Reports from Cuba: Rocco in a futureless country

Pedro Pablo Morejon writes in Havana Times:

Rocco in the Futureless Country

Rocco recalls his childhood and his uncle’s words, the uncle who taught him to play chess and after months of managing to beat him, he heard him say: “You’re really talented; fight to be better. The greatest players travel all over the world and live like rich men.”

Since then, he was only passionate about a board with 32 chess pieces and 64 squares, where strategies, tactical plays and checkmate combinations were cast and that’s how he played, competed in, and won tournaments, like the provincial school one in 1989.

But Rocco was a rural boy without any connections, without a map that would lead him to success and the dream was cut short in his teenage years, when he decided to adopt another goal; become a great lawyer and after a rough career path, he managed to get a Law degree graduate at nearly 30 years old.

He joined a law firm and classified to teach Law at University. Passionate as always, he devoured every book on the subject that fell into his hands.

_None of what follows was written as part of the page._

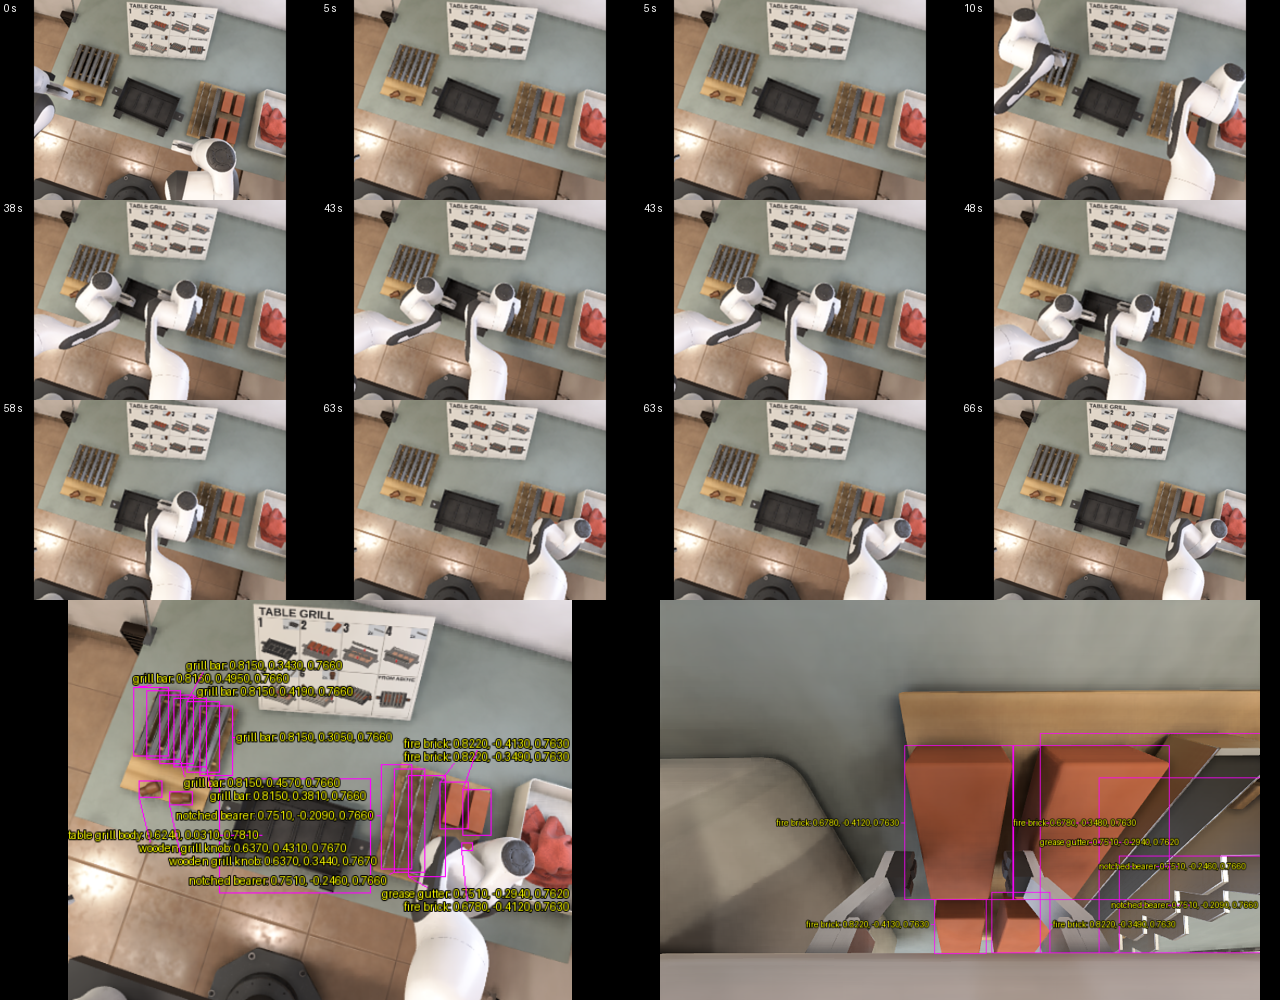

He became a kind of walking talking encyclopedia.

He built his reputation case by case, but he had nothing in his country of misery and worst yet, Rocco was always a stubborn and disobedient guy. It’s like a gene that has been controlling him since birth.

He remembers his early years as a student with a smirk. In his school books, after every order for homework, the teacher would underline it the next day with a “it stands out for its absence,” as it would be a blank page. He also remembers running away from boarding schools, military service…

Rocco is irreverent, libertarian, opposed to any power that threatens his autonomy, and this is why his words cost him being kicked out of the law firm and University.

Things were never the same for him, he had to bury this dream deep down in his heart, or at least put it to sleep, waiting for a better future nowhere in sight.

Then, the epiphany came one morning in January 2016, when he felt like he could finally stand up with Literature, this refined and elegant woman who had been chasing him since adolescence, but he always ran away from her because he didn’t think he was good enough.

Their date had been set years before when his tutor at pre-university recorded a note in his school file that read: “He aspires to be a writer and he has the potential to be one.” 

That evening, he wrote the first words of what would be his debut. He felt like he was possessed by a supernatural force that made him believe that yes, a man’s old dreams can become reality despite living in Cuba.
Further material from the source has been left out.